Recession and Retrenchment – Coping with the Crisis

The financial meltdown that whacked the daylight off Wall Street is finally beginning to impact Malaysia. Dec 08 export figures were down 20% and the official number of employees retrenched since Jan this year has exceeded 10,000. Some are even speculating that total retrenched would hit 200,000. Even the Government with its blinkered refusal to accept realities are now admitting that getting a 3% GDP growth is ‘unlikely’…so much for misplaced positivism.

In the midst of all these, it is not surprising if there are those who may despair or others who become stubbornly defiant. Either mindset however is not terribly useful. One should instead be prepared for the eventualities.

Human Response to change
The typical human response to change is three-staged:
  • Hold on
  • Let go
  • Move on

Unfortunately as long as we remain in the state of denial and hold on to a past that is no longer possible and tenable, we would not be able to move forward. The challenge of coping successfully with change is to face and accept reality, let go of the unattainable and move on. The earlier we begin that process the better.

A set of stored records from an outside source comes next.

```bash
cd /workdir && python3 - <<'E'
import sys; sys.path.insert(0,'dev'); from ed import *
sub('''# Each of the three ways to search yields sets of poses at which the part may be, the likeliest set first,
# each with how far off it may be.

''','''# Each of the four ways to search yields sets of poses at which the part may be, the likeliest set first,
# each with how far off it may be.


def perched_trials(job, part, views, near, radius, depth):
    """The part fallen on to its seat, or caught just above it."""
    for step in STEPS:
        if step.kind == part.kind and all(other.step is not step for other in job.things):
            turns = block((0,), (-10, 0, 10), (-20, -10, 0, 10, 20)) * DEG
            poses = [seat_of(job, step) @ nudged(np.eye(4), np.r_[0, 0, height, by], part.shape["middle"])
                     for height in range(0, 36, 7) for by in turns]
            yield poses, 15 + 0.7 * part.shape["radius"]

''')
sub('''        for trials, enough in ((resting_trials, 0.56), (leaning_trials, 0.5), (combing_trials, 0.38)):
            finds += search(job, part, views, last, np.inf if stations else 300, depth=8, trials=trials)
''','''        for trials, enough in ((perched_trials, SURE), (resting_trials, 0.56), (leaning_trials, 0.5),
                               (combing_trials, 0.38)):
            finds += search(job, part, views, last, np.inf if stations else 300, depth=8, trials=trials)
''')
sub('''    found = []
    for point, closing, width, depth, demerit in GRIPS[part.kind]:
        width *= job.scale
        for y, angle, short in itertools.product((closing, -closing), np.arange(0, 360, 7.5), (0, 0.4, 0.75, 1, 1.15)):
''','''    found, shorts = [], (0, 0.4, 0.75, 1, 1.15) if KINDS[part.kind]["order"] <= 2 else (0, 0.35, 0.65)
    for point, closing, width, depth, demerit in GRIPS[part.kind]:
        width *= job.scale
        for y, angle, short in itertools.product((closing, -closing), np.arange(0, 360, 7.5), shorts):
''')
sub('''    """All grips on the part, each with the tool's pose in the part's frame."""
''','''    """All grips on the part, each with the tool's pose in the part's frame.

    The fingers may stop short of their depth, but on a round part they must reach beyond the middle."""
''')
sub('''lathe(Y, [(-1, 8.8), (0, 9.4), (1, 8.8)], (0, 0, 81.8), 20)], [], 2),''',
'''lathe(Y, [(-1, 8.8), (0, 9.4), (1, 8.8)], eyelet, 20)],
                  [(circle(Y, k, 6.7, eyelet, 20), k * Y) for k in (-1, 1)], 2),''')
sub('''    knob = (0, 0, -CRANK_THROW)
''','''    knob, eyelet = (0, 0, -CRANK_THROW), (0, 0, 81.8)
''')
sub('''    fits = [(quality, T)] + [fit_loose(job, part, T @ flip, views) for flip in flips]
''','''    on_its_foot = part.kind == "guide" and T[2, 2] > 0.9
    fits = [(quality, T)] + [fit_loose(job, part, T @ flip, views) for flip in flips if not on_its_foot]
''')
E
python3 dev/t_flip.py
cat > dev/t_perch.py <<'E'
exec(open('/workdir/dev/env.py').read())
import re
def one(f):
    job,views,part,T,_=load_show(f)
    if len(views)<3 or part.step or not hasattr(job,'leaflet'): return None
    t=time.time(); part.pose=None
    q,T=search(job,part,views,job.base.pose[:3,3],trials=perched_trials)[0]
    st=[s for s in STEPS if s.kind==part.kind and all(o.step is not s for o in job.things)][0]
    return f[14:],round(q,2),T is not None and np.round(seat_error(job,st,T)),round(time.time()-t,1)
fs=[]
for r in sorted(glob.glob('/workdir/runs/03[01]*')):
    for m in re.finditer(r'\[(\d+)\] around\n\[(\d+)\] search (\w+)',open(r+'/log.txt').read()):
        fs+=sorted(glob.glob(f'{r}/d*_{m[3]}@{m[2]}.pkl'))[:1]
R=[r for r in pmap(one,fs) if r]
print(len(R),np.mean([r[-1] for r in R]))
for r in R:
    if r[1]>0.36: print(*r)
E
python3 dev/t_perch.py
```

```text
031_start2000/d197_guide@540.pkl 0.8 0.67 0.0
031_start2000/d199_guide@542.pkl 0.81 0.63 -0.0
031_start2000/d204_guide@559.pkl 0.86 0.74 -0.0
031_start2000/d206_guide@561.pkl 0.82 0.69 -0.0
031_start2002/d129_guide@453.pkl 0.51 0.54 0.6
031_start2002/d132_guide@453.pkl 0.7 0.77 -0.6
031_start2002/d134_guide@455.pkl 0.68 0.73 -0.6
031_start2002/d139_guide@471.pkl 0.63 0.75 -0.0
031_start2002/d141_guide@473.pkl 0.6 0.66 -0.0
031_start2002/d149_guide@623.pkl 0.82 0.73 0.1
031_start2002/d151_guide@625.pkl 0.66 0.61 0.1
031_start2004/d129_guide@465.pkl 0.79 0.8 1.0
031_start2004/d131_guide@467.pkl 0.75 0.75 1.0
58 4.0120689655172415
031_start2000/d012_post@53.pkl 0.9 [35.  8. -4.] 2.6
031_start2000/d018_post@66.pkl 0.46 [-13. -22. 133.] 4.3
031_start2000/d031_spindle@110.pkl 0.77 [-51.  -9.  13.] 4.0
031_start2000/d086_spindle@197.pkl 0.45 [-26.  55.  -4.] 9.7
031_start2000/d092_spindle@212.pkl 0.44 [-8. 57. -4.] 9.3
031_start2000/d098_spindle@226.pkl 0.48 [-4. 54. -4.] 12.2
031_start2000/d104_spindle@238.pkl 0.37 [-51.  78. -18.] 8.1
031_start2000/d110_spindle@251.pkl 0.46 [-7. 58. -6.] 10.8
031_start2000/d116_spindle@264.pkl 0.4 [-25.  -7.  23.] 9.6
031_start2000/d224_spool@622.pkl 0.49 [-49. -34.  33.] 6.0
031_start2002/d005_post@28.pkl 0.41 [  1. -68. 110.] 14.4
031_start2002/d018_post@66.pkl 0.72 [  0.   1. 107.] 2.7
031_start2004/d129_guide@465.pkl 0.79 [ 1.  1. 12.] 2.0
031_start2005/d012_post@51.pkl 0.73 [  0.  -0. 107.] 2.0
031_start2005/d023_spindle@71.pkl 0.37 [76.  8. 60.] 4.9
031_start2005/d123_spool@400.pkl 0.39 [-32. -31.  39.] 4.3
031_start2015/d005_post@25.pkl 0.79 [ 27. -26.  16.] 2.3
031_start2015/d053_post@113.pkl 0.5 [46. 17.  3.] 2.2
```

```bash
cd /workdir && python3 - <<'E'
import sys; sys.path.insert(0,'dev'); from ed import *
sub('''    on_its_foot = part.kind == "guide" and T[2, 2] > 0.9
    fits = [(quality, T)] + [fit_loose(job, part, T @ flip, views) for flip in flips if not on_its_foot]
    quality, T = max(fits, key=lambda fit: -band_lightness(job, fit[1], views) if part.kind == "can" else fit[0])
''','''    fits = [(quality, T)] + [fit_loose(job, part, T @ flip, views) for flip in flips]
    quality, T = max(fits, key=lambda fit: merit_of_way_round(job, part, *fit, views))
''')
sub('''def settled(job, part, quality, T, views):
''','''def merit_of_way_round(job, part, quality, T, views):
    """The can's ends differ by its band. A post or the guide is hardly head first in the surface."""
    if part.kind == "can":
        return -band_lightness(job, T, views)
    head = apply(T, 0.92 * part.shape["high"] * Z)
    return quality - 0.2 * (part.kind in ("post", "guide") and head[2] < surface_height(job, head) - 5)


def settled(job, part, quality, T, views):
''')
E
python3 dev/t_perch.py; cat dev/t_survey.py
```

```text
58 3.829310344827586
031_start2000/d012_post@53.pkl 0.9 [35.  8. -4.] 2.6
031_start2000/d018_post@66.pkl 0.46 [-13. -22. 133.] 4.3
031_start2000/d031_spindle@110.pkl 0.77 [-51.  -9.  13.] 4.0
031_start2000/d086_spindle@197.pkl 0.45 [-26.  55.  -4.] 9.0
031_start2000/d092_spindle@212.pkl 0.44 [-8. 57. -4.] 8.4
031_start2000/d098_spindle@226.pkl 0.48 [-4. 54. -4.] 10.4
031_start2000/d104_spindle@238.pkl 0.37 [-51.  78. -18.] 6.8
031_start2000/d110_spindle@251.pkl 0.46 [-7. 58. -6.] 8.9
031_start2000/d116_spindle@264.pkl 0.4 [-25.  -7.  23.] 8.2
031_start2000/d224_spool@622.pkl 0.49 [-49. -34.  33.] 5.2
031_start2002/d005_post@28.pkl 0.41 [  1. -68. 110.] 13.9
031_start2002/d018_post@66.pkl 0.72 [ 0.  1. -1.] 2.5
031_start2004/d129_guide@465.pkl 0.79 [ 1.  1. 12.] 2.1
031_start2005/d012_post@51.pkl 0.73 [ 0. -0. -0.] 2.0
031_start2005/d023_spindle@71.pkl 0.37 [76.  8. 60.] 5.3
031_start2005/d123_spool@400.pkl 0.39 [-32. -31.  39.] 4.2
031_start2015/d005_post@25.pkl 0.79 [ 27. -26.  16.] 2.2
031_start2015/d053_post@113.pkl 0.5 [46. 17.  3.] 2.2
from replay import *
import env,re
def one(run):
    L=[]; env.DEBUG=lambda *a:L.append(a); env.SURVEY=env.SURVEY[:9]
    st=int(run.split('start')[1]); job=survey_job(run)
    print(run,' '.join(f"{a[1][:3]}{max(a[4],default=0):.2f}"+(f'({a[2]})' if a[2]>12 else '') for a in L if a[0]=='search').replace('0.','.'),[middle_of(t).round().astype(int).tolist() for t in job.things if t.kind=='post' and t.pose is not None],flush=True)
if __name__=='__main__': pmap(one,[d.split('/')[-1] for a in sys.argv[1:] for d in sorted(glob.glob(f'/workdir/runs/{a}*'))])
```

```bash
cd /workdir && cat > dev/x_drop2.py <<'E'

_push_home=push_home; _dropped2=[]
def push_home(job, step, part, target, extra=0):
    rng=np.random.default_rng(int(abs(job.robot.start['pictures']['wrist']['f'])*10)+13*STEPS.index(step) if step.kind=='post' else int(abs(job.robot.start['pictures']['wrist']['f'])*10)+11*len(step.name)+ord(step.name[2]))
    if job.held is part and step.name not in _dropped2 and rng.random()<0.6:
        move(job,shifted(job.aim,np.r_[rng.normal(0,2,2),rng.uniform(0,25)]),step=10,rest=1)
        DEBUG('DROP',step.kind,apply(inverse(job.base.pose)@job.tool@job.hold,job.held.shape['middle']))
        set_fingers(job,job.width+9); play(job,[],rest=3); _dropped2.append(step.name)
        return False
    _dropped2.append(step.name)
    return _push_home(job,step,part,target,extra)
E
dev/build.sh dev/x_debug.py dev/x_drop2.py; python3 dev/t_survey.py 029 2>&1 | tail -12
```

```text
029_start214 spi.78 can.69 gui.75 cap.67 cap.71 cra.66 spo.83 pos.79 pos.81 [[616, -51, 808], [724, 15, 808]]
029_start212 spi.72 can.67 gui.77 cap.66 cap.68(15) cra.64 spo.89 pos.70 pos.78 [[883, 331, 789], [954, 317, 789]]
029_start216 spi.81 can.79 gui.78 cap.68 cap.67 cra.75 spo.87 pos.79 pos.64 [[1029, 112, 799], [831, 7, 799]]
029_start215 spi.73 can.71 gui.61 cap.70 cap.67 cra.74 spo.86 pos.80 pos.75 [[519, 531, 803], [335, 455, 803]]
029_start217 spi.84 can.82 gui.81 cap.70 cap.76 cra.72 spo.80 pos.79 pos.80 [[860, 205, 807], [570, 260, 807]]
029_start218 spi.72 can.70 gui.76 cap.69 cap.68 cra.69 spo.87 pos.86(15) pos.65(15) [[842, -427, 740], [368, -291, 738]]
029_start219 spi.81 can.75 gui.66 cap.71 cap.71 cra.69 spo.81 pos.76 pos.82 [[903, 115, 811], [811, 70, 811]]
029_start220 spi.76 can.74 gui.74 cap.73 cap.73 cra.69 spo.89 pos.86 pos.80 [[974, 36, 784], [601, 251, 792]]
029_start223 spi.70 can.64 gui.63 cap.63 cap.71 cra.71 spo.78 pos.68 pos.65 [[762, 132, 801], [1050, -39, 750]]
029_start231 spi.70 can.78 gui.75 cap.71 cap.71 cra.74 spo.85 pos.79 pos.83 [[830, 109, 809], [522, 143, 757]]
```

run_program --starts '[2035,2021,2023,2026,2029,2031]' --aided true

Dealing with the prospect of job loss and lifestyle change in the current environment entails preparations in three areas:
  • Psycho-social preparation
  • Vocational preparation
  • Practical financial preparation

Psycho-social preparation
This has to do with our mindsets and attitudes. For us to develop personal resilience that would tie us through troubled times we need to have a staunch acceptance of reality, a deep belief in the meaning of life and a uncanny ability to improvise. Coming to terms with reality allow us to more honestly assess our current situation in a rational manner and hence adjust more effectively to the changes around us. Despair and defiance are both reactive emotions and prone to distorted responses. Having a deep belief in meaning and purpose enable us to see hope and possibilities beyond the current situation. If God be our anchor, then our faith in our lovely Father who is in control of all things should give us solace and assurance in the face of what is perceived to be meaningless and unfair. It is a fact that those who have faith in a higher Power survives better than those who don’t. Improvising include first and foremost having a shift in perspectives. Reframing, anticipation, acting within one’s control, self care and taking a positive problem solving approach are all part of that improvision.

Vocational preparation
How much are we in charge of our own careers and vocation? Are we a victim, a survival, an adaptor or a master of our own vocational direction? Mastery here does not denote a life without the need for God, or an attitude of self-dependency apart from God. It is one of active consciousness of our calling and purpose in life thus giving us focus and direction for our energies and one where within the framework of a God-dependent life, to be working in such a manner that one is always ready for the unexpected, realistically aware of one’s own strength and weaknesses as endowed by our Father and making the full use of our strengths and talents to capitalise on the opportunities that He makes available. The victim, on the other hand, is one who’s the proverbial ostrich in the sand, unawares of looming change, lacking the skills and know-how to adapt or to capitalise on opportunities, blaming everyone, including perhaps God, for one’s predicament and becoming so fixated with the closed door of missed opportunity that he/she fails to see another door opening before him/her until, sadly that too is missed. It is like the story of the man who prays for God’s rescue during a flood, but when a boat comes along, refused the help because of his fixation with what his expectation of an answered prayer should be.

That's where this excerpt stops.